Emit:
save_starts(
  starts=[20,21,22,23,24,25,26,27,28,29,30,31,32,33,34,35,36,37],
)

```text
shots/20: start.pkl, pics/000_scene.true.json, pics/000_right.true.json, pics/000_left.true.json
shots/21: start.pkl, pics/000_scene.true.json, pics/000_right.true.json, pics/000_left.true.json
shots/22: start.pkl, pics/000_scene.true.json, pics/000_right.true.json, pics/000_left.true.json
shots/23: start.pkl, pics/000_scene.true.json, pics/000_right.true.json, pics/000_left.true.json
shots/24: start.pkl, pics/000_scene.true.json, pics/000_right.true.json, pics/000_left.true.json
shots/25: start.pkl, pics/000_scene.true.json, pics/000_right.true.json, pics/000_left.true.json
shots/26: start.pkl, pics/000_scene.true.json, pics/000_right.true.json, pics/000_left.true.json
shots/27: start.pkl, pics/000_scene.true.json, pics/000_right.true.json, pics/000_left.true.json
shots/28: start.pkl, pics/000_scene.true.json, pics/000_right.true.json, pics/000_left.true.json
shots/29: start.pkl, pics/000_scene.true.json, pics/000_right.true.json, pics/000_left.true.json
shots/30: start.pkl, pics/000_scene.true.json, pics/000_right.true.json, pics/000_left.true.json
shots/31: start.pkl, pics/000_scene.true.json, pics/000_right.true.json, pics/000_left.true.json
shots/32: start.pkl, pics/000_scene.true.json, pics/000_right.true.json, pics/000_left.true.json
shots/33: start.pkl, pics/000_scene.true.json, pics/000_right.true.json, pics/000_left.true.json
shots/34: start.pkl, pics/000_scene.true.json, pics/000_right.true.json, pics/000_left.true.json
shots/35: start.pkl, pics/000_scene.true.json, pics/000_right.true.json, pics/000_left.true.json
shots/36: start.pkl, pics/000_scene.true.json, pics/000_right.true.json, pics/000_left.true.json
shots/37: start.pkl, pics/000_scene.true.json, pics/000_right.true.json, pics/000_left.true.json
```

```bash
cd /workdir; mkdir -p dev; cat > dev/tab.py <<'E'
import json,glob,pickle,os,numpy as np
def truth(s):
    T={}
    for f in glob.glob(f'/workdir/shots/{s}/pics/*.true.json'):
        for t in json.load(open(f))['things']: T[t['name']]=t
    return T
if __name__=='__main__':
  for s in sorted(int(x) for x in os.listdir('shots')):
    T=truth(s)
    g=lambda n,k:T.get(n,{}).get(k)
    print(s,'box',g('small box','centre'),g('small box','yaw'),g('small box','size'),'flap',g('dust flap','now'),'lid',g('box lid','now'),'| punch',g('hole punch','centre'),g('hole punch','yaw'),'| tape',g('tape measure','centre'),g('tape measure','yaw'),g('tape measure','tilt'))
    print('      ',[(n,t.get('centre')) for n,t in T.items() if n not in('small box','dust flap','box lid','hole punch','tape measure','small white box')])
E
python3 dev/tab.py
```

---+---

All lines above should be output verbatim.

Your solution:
Emit:
save_starts(
  starts=[20,21,22,23,24,25,26,27,28,29,30,31,32,33,34,35,36,37],
)

```text
shots/20: start.pkl, pics/000_scene.true.json, pics/000_right.true.json, pics/000_left.true.json
shots/21: start.pkl, pics/000_scene.true.json, pics/000_right.true.json, pics/000_left.true.json
shots/22: start.pkl, pics/000_scene.true.json, pics/000_right.true.json, pics/000_left.true.json
shots/23: start.pkl, pics/000_scene.true.json, pics/000_right.true.json, pics/000_left.true.json
shots/24: start.pkl, pics/000_scene.true.json, pics/000_right.true.json, pics/000_left.true.json
shots/25: start.pkl, pics/000_scene.true.json, pics/000_right.true.json, pics/000_left.true.json
shots/26: start.pkl, pics/000_scene.true.json, pics/000_right.true.json, pics/000_left.true.json
shots/27: start.pkl, pics/000_scene.true.json, pics/000_right.true.json, pics/000_left.true.json
shots/28: start.pkl, pics/000_scene.true.json, pics/000_right.true.json, pics/000_left.true.json
shots/29: start.pkl, pics/000_scene.true.json, pics/000_right.true.json, pics/000_left.true.json
shots/30: start.pkl, pics/000_scene.true.json, pics/000_right.true.json, pics/000_left.true.json
shots/31: start.pkl, pics/000_scene.true.json, pics/000_right.true.json, pics/000_left.true.json
shots/32: start.pkl, pics/000_scene.true.json, pics/000_right.true.json, pics/000_left.true.json
shots/33: start.pkl, pics/000_scene.true.json, pics/000_right.true.json, pics/000_left.true.json
shots/34: start.pkl, pics/000_scene.true.json, pics/000_right.true.json, pics/000_left.true.json
shots/35: start.pkl, pics/000_scene.true.json, pics/000_right.true.json, pics/000_left.true.json
shots/36: start.pkl, pics/000_scene.true.json, pics/000_right.true.json, pics/000_left.true.json
shots/37: start.pkl, pics/000_scene.true.json, pics/000_right.true.json, pics/000_left.true.json
```

```bash
cd /workdir; mkdir -p dev; cat > dev/tab.py <<'E'
import json,glob,pickle,os,numpy as np
def truth(s):
    T={}
    for f in glob.glob(f'/workdir/shots/{s}/pics/*.true.json'):
        for t in json.load(open(f))['things']: T[t['name']]=t
    return T
if __name__=='__main__':
  for s in sorted(int(x) for x in os.listdir('shots')):
    T=truth(s)
    g=lambda n,k:T.get(n,{}).get(k)
    print(s,'box',g('small box','centre'),g('small box','yaw'),g('small box','size'),'flap',g('dust flap','now'),'lid',g('box lid','now'),'| punch',g('hole punch','centre'),g('hole punch','yaw'),'| tape',g('tape measure','centre'),g('tape measure','yaw'),g('tape measure','tilt'))
    print('      ',[(n,t.get('centre')) for n,t in T.items() if n not in('small box','dust flap','box lid','hole punch','tape measure','small white box')])
E
python3 dev/tab.py
```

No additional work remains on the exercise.